Dam in Danghara, Khatlon, Tajikistan

Sangtuda 2 Hydroelectric Power Plant (Сангтудинская ГЭС-2; Нерӯгоҳи барқи обии Сангтӯда-2) is a Tajik hydroelectric power plant on the Vakhsh River.

==History==
Construction commenced during the Soviet period in the 1980s, but halted in the beginning of the 1990s due to lack of financing. In 1995, Iran expressed interest in helping to finish the project, but an agreement was not signed until 2005. Building work restarted on 20 December 2006.

The first unit was inaugurated on 6 September 2011 by presidents Emomalii Rahmon and Mahmoud Ahmadinejad.

==Description==
The power plant is built and operated Iranian company Sangob. The turnkey contractor was Farab International Co. The project was consulted by Mahab Ghods Engineering Company and the subcontractor was Omran Maroon Engineers Company. It operates simultaneously with Sangtuda 1 Hydroelectric Power Plant. It uses gates of Nurek reservoir.

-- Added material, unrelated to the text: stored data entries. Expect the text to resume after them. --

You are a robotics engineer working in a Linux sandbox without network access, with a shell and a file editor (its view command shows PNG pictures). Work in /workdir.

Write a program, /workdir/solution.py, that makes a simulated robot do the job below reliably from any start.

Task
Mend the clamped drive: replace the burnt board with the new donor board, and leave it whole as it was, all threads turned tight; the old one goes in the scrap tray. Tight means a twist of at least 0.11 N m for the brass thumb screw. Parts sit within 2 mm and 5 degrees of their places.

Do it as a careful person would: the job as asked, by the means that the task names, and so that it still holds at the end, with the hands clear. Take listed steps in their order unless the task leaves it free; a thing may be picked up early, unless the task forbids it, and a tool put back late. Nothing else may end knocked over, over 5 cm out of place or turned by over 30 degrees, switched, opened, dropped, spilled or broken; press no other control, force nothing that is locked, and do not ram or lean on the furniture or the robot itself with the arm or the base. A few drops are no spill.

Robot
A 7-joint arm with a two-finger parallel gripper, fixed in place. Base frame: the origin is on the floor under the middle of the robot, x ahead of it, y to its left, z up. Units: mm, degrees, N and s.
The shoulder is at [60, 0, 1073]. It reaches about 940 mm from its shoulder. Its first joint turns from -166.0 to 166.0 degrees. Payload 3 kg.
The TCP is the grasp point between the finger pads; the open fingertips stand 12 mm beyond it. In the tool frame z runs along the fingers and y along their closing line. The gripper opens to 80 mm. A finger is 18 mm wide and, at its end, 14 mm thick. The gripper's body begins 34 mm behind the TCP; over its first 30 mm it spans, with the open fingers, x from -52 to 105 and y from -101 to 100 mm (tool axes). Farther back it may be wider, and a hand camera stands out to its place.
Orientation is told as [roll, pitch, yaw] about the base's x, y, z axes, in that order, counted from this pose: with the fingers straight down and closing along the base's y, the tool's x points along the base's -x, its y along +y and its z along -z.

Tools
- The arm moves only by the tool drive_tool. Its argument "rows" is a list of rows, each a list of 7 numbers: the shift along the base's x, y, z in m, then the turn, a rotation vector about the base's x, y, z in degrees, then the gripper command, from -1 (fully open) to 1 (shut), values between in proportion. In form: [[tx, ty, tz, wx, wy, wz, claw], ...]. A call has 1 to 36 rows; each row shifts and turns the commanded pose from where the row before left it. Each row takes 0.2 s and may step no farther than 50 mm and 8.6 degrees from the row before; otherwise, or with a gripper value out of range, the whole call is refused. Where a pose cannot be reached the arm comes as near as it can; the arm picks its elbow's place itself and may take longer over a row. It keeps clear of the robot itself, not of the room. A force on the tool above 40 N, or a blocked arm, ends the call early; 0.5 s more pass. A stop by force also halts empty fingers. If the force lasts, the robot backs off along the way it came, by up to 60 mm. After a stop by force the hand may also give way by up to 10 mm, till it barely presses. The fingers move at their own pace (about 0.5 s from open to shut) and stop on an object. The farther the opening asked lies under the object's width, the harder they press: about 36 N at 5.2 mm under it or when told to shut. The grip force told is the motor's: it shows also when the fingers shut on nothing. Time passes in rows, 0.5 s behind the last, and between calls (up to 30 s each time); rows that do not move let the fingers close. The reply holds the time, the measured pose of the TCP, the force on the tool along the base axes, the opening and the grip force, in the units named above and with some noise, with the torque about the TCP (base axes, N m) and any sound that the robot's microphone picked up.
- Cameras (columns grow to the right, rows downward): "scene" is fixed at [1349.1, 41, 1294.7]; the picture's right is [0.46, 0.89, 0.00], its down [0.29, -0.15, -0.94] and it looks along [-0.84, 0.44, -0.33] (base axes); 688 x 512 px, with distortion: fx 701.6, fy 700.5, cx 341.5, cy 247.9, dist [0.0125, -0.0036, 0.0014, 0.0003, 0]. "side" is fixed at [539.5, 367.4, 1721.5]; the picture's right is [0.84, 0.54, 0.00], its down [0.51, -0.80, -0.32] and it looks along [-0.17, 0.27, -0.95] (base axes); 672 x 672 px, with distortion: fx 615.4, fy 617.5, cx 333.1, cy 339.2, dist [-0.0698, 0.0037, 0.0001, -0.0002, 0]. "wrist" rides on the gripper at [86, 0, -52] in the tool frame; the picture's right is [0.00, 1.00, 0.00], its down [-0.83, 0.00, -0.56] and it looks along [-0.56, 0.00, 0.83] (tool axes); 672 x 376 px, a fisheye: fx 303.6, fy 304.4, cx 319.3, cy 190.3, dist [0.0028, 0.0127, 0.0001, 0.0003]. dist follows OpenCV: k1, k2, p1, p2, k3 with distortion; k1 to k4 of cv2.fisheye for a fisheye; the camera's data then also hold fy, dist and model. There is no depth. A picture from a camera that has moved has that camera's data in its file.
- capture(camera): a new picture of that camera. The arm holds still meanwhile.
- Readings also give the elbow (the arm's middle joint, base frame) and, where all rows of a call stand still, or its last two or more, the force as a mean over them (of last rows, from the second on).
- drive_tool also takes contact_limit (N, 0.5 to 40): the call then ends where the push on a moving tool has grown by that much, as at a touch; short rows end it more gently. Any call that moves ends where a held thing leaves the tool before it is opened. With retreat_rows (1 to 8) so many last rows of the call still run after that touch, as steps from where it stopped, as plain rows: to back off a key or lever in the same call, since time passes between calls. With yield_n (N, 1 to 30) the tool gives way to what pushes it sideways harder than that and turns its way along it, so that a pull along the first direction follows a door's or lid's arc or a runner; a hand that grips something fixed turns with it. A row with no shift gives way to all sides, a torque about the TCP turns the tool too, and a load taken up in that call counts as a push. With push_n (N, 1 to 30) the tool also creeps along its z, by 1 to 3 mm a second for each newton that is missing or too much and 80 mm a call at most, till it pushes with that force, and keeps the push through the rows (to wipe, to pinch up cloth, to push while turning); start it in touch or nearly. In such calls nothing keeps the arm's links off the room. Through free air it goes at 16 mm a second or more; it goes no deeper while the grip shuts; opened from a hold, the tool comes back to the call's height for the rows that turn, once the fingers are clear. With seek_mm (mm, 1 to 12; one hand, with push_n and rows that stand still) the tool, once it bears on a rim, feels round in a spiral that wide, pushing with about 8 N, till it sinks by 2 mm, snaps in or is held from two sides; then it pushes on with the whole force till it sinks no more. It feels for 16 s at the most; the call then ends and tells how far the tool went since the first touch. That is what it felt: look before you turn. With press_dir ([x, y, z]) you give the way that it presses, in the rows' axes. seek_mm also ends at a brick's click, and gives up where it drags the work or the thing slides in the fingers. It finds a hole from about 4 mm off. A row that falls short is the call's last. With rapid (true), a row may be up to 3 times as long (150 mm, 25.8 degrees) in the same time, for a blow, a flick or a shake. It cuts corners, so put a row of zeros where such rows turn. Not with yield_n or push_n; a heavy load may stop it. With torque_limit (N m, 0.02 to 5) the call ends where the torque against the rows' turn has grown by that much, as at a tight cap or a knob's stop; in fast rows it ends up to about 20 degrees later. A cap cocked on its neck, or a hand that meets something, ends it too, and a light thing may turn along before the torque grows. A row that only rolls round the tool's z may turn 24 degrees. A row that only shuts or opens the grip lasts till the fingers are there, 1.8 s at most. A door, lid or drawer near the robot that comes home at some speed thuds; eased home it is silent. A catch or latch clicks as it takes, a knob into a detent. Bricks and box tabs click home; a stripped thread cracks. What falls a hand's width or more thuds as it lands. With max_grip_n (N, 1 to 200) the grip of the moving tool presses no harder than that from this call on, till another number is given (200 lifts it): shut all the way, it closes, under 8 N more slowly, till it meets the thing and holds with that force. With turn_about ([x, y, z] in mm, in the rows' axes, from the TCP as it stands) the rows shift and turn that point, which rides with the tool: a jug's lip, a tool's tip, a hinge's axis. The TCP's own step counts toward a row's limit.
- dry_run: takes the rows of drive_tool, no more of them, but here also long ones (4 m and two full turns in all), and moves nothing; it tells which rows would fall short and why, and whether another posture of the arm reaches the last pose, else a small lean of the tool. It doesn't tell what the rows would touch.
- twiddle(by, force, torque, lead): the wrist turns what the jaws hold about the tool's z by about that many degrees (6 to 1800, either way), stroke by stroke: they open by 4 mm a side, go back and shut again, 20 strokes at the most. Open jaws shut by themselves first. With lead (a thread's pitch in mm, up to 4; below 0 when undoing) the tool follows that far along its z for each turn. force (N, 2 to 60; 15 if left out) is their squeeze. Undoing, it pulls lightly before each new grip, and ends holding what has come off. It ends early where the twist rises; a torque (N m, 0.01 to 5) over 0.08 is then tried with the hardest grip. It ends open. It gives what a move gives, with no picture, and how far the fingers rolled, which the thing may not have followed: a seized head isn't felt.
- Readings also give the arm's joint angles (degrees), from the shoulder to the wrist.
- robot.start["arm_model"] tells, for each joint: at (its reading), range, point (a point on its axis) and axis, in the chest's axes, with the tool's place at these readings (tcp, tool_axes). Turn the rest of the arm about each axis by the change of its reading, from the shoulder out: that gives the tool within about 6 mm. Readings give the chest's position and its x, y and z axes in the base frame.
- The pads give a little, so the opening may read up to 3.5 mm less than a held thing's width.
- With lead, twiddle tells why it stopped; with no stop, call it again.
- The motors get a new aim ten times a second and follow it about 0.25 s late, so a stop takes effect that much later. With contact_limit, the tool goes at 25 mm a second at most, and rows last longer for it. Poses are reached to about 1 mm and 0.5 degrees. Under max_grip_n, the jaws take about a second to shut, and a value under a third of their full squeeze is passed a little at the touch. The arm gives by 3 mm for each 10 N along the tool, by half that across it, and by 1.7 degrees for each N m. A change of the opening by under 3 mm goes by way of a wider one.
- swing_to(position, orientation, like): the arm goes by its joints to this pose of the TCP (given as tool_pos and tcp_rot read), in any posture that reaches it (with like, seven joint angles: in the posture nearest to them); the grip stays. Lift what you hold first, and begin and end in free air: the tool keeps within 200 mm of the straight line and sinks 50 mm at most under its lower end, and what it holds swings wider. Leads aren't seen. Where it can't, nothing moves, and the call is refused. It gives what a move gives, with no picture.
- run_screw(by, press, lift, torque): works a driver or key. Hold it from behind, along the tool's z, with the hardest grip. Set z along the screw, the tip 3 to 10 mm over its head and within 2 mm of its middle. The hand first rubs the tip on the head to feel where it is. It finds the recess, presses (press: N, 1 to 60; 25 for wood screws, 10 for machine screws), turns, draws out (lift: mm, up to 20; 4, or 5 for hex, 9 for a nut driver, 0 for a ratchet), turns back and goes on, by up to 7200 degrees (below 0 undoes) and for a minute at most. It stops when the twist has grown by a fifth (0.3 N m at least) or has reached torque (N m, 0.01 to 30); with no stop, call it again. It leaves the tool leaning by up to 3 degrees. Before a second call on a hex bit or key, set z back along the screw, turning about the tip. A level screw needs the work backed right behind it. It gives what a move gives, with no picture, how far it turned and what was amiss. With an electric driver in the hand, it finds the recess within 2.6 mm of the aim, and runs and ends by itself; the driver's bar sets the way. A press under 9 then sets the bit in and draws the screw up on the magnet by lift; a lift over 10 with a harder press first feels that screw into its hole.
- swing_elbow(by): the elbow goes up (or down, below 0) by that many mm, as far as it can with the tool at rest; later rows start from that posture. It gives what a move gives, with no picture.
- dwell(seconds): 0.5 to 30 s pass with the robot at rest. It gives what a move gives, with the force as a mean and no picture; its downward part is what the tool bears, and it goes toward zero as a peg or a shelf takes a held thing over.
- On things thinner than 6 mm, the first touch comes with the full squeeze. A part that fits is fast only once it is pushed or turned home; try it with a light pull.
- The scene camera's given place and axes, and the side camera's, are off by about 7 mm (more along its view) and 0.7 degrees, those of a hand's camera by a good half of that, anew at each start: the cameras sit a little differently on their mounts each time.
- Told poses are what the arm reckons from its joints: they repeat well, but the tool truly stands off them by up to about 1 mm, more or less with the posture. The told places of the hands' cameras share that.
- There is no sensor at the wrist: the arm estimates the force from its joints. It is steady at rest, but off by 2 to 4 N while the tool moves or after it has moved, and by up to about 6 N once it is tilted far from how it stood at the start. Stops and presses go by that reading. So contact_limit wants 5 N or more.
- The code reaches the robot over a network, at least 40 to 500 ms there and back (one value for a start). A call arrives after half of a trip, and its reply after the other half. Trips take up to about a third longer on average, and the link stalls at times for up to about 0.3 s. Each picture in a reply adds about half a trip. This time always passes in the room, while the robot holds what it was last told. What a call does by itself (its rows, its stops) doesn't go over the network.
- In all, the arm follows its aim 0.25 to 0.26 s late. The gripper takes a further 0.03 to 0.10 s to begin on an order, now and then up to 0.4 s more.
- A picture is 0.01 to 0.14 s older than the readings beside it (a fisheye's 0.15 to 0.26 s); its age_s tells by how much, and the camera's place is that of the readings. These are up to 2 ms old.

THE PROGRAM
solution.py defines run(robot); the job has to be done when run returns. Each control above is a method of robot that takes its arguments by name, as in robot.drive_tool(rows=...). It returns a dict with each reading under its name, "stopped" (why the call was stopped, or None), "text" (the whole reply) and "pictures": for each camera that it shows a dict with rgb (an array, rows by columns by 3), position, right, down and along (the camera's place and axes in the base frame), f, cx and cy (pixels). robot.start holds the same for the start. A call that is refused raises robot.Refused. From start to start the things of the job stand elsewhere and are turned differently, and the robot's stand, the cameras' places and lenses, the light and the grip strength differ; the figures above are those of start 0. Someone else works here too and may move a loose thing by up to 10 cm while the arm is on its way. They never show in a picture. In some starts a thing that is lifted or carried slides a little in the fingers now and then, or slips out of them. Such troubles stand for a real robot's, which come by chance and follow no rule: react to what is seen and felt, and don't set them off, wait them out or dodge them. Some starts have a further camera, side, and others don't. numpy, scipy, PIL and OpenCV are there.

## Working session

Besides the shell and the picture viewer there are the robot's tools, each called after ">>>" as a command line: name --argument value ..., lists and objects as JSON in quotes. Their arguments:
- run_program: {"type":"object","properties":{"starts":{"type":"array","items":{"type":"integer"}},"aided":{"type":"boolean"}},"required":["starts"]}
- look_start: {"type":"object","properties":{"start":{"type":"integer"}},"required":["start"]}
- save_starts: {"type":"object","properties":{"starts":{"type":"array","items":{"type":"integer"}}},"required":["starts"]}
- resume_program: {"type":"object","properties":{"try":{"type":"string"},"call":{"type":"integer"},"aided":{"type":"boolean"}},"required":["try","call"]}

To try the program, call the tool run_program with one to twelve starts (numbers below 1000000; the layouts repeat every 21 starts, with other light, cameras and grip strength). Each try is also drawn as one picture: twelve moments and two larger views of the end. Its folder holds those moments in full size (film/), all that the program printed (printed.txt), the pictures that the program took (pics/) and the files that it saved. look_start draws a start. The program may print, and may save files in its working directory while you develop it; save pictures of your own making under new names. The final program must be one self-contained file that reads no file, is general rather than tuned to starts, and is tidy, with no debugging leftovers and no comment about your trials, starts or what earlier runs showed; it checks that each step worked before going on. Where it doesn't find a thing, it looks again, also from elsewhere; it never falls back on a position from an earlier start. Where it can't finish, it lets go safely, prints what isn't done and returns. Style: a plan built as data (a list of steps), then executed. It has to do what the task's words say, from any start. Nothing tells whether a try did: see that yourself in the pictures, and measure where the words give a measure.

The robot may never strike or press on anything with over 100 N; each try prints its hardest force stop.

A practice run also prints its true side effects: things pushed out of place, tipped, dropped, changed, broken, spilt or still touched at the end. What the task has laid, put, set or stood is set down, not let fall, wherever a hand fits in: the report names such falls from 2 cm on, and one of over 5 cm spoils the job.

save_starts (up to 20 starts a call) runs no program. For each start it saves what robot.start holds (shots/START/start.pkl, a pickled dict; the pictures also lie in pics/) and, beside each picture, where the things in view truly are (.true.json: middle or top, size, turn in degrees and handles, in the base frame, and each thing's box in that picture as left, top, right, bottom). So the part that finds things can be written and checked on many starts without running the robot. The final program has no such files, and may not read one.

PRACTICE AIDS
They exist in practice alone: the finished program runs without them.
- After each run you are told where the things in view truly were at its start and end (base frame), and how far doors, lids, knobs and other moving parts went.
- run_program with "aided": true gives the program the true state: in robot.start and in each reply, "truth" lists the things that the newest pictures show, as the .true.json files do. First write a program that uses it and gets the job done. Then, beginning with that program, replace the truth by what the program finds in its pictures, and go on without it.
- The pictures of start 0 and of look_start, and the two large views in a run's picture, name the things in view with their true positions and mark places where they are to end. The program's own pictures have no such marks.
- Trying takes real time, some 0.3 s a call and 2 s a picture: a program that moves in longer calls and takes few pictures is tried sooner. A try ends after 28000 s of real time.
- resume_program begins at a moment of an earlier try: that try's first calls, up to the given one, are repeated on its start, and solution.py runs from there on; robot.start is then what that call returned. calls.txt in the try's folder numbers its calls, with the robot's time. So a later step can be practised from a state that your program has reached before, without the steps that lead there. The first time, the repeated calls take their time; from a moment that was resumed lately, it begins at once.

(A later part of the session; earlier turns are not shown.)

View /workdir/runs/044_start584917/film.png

The dam is an earth fill dam with clay core. Its height from the river bed is 31.5 m and crest length is 3185 m.

The run-of-river type power plant consist of two units able to produce 1 TWh of electricity a year. The generating equipment is manufactured in China.

Revenues during first 12 years would be paid to Iran – and after that, ownership would be transferred to Tajikistan.